Pump shotgun. Short barrel. Wood stock scarred like it had history.
Extra mags. Loose rounds. A shoulder holster that knew my ribs better than my doctor did.
I wasn’t going out for milk.
The tip had come through an old NYPD channel, dirty, buried, whispered. A private militia had moved into the city. Not gangsters. Not suits. Something worse. Former military contractors with nothing left to believe in except fire superiority. They called themselves The Cinder Group. Real subtle.
They were buying weapons in bulk. Military grade. Enough to arm a small war. And New York was the battlefield.
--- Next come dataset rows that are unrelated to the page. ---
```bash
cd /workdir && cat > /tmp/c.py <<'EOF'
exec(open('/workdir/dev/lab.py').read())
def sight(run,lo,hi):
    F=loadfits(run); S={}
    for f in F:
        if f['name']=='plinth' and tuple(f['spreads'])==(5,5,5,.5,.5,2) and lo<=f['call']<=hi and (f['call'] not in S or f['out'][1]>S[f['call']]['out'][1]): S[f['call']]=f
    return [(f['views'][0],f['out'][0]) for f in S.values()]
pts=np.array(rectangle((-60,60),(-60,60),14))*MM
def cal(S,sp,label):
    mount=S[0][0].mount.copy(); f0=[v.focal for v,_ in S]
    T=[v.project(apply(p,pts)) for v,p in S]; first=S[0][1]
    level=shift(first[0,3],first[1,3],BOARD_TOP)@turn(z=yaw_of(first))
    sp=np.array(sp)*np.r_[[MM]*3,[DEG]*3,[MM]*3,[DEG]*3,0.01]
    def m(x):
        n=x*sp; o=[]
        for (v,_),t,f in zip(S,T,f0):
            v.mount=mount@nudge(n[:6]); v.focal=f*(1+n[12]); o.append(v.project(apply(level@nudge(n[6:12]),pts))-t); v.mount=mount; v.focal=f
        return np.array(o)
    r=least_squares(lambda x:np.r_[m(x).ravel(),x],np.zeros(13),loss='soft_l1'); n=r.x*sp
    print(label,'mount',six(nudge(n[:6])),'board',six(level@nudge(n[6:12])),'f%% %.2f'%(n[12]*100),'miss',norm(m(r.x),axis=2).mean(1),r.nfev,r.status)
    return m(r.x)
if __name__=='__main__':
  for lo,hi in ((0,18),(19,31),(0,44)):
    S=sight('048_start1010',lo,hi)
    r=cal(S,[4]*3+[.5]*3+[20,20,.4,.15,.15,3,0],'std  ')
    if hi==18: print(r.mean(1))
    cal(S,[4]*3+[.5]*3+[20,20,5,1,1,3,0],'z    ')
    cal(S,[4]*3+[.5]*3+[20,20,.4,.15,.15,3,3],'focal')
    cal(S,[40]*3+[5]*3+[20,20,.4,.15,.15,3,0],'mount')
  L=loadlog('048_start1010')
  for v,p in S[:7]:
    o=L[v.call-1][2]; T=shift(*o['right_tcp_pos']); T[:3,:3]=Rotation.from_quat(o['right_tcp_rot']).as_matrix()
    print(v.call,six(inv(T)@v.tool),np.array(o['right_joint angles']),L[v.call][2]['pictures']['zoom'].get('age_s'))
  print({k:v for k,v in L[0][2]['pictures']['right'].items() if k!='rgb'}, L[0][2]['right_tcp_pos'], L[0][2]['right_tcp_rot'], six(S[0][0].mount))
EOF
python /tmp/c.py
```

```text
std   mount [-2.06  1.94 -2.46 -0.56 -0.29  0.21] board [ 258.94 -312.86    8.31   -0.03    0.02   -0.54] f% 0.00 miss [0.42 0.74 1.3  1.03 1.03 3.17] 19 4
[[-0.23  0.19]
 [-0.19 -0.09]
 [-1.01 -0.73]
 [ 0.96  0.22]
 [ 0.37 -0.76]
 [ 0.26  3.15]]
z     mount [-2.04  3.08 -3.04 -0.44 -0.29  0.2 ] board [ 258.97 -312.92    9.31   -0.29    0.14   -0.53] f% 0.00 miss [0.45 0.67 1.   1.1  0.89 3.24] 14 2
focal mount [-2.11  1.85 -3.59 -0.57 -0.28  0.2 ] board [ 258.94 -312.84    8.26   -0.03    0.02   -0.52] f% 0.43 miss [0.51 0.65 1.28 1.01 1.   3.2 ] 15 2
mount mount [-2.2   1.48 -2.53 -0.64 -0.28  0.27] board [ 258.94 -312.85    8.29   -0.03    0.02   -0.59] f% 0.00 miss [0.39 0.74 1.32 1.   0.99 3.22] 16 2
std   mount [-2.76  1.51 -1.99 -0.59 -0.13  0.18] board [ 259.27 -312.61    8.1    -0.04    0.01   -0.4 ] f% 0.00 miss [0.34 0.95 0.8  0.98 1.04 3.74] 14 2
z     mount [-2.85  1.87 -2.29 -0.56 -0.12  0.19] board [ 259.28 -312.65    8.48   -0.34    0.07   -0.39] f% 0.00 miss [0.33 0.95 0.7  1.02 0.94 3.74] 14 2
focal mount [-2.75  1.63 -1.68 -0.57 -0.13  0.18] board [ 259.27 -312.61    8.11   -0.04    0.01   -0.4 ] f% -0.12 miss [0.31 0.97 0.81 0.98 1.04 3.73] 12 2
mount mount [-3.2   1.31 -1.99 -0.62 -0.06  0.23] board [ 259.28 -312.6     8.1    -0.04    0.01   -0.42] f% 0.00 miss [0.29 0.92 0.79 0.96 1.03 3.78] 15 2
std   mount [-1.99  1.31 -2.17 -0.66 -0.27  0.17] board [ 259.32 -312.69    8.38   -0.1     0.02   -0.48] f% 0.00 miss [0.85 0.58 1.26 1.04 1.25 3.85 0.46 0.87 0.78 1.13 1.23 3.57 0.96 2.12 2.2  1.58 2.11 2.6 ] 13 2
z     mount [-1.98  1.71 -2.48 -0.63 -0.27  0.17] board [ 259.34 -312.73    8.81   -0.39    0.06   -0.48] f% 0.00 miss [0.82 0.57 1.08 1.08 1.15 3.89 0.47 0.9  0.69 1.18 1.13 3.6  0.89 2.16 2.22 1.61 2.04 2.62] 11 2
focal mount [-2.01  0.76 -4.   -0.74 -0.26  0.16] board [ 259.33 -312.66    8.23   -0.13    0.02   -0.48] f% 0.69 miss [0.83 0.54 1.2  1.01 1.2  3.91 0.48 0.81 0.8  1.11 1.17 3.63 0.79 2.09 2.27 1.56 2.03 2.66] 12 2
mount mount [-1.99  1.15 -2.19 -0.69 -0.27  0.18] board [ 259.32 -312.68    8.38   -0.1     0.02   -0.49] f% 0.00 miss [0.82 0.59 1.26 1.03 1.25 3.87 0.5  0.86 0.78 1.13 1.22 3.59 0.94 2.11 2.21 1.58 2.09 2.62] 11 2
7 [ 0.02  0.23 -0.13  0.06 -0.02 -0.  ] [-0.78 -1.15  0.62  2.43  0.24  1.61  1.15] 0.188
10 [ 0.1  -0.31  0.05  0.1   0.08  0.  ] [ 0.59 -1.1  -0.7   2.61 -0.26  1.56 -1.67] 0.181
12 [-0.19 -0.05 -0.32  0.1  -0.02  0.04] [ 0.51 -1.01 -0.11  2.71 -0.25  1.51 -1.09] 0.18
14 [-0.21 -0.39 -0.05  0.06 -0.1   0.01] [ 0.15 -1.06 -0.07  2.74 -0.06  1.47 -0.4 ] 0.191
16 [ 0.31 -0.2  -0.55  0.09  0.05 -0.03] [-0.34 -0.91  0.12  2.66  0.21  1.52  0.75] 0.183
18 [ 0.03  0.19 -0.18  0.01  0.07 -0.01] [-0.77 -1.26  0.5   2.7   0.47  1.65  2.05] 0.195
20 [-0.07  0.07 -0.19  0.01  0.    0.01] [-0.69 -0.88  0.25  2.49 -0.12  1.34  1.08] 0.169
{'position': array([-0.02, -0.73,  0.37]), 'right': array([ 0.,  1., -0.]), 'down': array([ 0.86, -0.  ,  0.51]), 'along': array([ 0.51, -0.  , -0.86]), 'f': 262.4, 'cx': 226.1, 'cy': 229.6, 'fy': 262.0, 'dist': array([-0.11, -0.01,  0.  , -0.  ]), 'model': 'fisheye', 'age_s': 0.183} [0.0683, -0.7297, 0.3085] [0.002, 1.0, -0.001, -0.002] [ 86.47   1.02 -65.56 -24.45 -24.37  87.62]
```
I put on my coat. The weight settled in like a bad memory.
The meet was happening in an abandoned railyard in Queens. Rusted tracks, derelict boxcars, floodlights rigged up by men who liked shadows but needed to see what they were killing. I scoped the place from a water tower, rain dripping off my nose, city noise muffled by distance and intent.
At least twenty men.
Assault rifles. AK variants. ARs with optics worth more than my rent. Submachine guns slung low like they were part of the uniform. Shotguns. One guy had a belt-fed monster mounted on a truck like he was expecting the apocalypse to RSVP.
I counted exits. I counted angles. I counted how many bullets I had versus how many regrets I’d be adding.
Then I jumped.
Bullet time kicked in as gravity did the rest. The world slowed, stretched, begged. I hit the ground firing, twin pistols barking like they’d been waiting for permission. Two men dropped before their brains finished processing surprise.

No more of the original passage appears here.